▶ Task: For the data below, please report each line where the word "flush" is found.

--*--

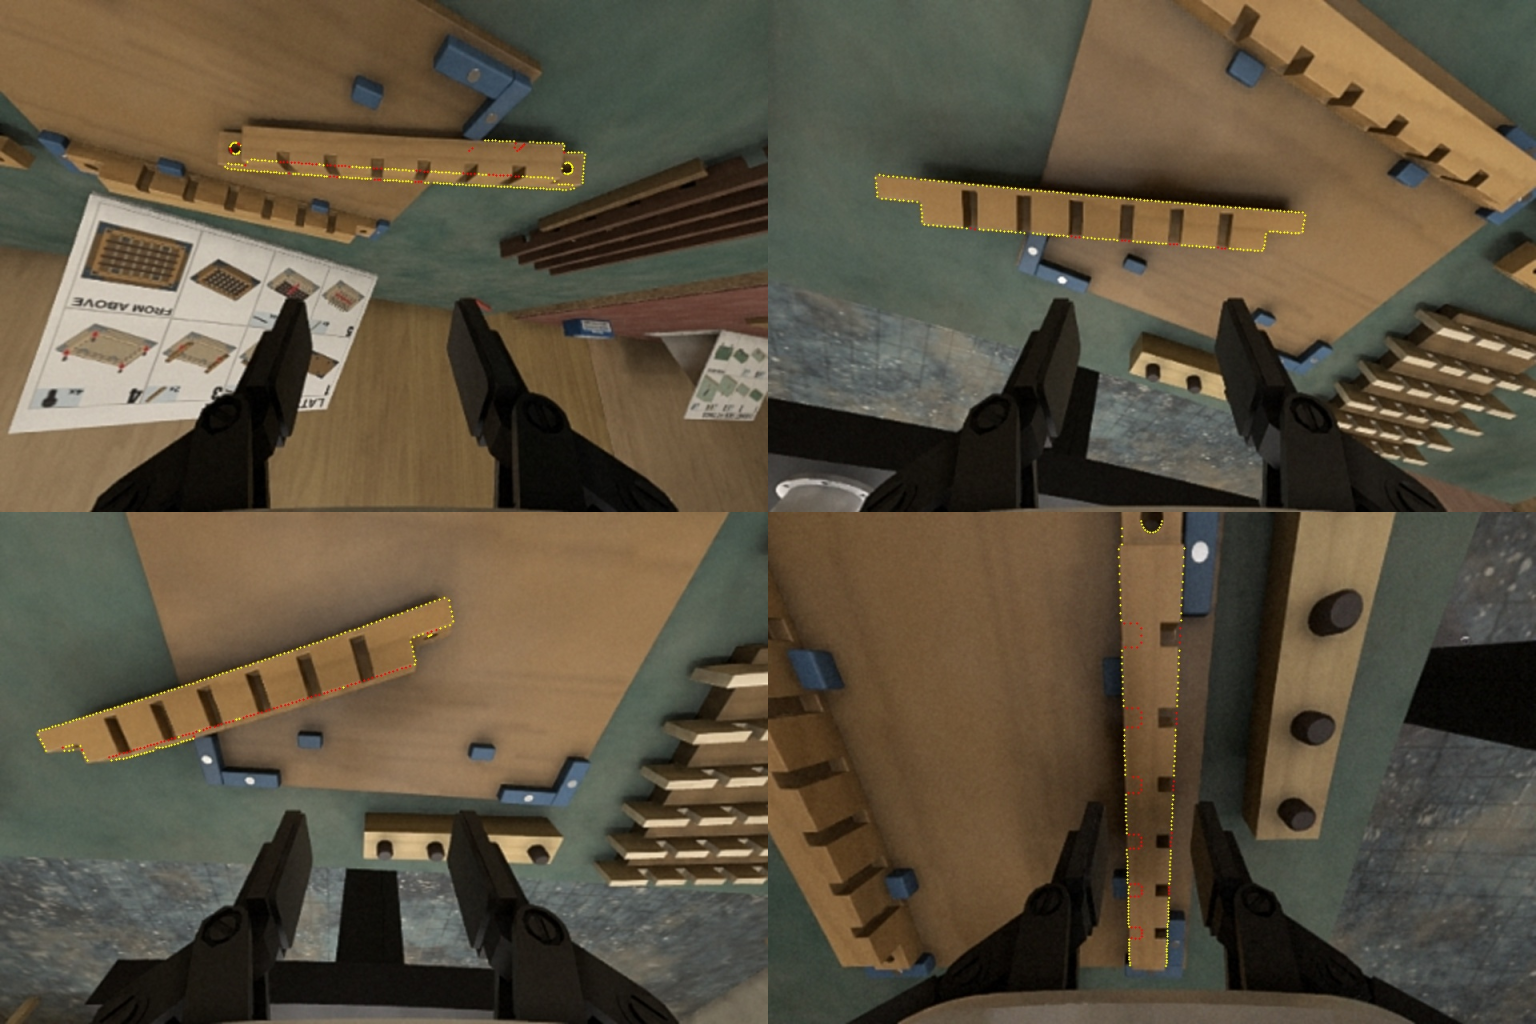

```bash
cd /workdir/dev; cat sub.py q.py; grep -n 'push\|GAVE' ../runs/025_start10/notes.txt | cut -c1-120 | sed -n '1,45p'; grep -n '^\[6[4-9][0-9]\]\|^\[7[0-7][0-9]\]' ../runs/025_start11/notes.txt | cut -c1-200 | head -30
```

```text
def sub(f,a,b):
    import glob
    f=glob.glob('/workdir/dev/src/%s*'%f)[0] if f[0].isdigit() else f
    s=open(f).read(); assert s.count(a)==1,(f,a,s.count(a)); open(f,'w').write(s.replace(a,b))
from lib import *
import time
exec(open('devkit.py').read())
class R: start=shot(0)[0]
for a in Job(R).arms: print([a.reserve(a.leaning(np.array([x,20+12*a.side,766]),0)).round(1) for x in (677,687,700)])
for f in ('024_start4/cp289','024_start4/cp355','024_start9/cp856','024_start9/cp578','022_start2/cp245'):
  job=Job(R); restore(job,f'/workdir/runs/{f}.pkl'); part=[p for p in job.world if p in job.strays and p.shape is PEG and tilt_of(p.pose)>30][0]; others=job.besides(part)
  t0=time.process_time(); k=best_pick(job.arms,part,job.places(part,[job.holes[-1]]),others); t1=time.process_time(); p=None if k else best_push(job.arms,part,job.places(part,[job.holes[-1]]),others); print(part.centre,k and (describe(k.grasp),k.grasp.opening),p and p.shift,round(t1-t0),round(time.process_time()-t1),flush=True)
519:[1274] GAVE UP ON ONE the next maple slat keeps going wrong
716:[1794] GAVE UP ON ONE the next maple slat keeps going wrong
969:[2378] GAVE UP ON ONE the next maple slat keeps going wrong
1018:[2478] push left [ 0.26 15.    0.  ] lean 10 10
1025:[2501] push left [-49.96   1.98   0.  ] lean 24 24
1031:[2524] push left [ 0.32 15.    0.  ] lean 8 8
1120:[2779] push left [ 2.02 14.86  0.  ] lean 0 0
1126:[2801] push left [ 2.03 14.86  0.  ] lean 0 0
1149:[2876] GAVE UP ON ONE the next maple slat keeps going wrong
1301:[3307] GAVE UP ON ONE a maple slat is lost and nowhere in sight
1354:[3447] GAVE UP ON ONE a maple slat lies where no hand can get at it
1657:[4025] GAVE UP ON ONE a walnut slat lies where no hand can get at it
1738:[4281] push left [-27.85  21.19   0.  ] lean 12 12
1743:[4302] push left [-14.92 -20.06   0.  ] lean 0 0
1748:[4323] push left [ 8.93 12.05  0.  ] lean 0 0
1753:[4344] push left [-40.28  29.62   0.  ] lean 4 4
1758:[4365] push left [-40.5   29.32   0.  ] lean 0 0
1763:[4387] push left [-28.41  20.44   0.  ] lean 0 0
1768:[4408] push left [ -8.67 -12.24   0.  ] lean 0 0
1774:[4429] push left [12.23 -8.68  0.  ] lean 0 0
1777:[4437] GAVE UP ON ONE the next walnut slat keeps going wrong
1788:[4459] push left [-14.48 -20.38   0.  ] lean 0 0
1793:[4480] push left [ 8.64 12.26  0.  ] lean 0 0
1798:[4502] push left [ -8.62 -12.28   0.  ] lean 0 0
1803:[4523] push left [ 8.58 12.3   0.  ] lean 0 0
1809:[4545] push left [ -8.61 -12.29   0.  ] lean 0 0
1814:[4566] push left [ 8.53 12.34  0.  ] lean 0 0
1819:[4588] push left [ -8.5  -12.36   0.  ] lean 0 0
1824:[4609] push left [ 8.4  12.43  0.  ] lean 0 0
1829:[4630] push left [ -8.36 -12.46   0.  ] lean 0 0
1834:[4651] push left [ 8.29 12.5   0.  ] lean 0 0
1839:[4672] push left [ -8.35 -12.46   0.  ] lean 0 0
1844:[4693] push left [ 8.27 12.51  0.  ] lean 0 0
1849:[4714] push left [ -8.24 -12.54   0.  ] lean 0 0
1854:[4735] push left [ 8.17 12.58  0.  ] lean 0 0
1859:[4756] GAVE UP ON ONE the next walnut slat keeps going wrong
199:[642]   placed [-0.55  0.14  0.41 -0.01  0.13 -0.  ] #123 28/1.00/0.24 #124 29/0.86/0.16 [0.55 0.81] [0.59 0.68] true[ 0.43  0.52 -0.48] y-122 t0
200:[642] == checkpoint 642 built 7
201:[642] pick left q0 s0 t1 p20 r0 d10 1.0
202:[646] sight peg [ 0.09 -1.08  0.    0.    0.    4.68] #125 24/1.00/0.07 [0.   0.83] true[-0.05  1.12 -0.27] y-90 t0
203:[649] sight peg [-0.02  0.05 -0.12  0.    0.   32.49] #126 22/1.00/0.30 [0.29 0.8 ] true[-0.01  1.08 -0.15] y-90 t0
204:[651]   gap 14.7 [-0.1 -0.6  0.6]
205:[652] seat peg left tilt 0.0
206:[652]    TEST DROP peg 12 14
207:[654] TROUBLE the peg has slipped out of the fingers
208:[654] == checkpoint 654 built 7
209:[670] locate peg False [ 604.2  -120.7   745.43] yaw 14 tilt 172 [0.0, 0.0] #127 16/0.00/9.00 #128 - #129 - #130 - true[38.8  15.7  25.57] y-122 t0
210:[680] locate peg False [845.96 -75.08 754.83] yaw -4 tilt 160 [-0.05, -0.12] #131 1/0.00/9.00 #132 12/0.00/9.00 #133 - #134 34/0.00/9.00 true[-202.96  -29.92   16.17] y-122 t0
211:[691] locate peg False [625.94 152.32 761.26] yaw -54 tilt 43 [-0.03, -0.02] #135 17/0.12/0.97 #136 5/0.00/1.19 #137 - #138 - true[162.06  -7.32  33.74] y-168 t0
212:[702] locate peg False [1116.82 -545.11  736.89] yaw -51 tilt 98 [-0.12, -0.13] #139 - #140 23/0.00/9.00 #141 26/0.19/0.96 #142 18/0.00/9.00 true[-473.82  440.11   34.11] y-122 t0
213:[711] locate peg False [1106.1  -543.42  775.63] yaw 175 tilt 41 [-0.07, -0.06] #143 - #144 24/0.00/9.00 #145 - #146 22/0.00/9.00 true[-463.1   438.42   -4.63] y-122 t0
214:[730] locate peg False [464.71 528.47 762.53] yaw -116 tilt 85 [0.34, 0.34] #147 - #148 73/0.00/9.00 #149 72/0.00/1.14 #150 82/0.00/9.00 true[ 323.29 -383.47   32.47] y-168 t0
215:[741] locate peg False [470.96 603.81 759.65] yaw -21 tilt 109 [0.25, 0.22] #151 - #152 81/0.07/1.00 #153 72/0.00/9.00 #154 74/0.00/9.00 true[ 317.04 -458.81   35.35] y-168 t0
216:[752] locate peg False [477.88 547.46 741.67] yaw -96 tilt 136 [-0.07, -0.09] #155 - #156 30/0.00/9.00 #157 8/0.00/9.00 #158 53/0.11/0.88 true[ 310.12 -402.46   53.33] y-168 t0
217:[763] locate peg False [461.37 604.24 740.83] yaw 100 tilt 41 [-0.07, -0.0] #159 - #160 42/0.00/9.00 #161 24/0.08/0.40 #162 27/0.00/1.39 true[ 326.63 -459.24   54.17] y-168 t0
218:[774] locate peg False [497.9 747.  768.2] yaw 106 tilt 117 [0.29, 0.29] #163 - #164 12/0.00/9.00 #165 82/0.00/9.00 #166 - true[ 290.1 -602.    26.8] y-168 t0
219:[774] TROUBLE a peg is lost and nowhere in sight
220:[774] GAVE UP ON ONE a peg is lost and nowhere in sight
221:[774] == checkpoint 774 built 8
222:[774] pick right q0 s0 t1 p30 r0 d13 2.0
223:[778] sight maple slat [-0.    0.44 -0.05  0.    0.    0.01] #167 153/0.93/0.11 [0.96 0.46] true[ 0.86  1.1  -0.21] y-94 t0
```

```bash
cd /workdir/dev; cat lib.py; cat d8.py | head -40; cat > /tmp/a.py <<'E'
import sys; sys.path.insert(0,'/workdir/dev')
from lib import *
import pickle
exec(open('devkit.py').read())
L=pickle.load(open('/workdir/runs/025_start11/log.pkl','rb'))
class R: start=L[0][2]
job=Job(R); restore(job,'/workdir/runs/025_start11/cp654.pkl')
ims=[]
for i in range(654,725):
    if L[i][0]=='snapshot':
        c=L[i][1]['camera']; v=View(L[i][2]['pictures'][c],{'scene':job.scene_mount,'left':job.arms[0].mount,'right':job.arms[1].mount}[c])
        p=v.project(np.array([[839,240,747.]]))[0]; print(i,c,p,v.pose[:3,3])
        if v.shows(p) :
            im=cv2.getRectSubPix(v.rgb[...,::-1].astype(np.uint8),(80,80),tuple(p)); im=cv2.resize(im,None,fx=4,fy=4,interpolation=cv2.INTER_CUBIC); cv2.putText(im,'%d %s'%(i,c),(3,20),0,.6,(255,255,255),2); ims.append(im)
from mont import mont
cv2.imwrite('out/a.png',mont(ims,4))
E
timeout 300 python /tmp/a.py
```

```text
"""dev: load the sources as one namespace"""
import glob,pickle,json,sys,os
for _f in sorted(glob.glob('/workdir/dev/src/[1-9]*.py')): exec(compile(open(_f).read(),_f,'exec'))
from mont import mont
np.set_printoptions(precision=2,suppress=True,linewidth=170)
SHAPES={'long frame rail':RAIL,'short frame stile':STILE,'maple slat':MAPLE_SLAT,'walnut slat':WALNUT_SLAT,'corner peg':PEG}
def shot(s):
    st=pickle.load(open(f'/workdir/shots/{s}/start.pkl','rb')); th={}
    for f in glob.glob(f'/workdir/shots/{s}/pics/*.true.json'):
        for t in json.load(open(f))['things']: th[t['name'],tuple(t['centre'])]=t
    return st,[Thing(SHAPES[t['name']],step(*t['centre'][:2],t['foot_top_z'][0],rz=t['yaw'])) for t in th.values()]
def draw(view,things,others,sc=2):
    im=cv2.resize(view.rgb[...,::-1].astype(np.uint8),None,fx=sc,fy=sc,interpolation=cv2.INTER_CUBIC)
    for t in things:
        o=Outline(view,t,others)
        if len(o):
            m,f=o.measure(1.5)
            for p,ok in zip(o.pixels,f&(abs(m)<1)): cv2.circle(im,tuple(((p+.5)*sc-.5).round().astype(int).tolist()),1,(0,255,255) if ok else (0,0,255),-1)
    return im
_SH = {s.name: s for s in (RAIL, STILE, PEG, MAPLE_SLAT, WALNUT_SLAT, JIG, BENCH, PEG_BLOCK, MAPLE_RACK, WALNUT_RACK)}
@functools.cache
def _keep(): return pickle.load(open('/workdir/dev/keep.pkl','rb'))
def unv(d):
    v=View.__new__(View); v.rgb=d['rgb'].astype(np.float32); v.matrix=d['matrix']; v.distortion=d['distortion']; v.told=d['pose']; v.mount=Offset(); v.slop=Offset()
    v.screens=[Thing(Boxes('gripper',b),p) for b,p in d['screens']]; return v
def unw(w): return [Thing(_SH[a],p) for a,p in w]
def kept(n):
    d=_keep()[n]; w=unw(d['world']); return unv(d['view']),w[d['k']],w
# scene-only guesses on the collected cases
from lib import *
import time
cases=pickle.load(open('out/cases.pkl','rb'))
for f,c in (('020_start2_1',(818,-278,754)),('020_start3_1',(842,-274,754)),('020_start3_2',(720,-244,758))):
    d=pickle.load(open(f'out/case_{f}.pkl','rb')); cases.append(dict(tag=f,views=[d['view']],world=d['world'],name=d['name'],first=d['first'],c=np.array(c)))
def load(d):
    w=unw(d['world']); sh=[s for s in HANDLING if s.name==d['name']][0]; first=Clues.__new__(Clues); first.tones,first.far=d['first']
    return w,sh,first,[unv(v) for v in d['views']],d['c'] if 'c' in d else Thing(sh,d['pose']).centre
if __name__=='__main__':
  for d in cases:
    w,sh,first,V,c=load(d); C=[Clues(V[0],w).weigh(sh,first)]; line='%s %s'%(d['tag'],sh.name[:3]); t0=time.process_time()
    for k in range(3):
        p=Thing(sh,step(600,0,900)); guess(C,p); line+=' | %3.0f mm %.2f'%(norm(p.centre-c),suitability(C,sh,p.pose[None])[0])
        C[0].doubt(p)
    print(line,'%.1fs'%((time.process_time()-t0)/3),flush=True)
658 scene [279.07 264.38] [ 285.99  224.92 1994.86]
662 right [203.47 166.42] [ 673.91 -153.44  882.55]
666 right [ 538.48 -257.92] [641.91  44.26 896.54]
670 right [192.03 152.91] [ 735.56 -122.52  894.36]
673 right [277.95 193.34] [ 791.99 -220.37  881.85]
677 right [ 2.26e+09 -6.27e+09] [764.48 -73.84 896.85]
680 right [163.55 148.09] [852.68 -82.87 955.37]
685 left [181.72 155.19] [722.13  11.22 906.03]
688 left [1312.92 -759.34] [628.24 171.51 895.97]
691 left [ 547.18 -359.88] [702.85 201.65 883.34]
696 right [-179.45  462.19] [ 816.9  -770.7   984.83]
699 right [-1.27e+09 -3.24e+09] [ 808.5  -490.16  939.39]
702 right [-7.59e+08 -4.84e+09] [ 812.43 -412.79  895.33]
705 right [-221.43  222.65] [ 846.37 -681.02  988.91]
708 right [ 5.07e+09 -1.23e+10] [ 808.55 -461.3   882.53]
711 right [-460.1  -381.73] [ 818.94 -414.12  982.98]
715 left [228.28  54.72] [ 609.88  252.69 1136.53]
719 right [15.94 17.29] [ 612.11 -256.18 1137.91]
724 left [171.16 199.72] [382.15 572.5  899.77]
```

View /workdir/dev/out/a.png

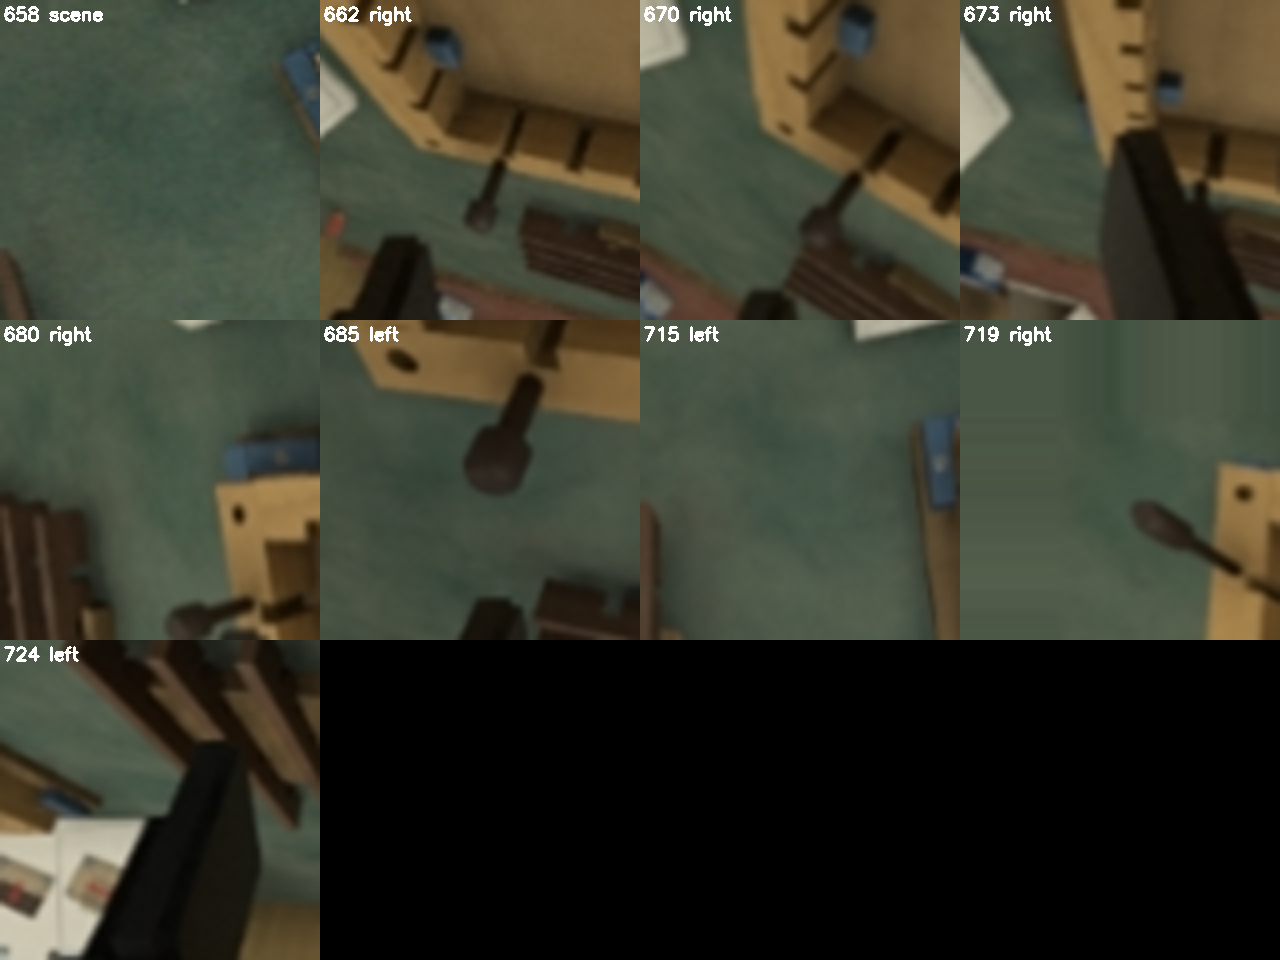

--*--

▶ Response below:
  t0=time.process_time(); k=best_pick(job.arms,part,job.places(part,[job.holes[-1]]),others); t1=time.process_time(); p=None if k else best_push(job.arms,part,job.places(part,[job.holes[-1]]),others); print(part.centre,k and (describe(k.grasp),k.grasp.opening),p and p.shift,round(t1-t0),round(time.process_time()-t1),flush=True)
    print(line,'%.1fs'%((time.process_time()-t0)/3),flush=True)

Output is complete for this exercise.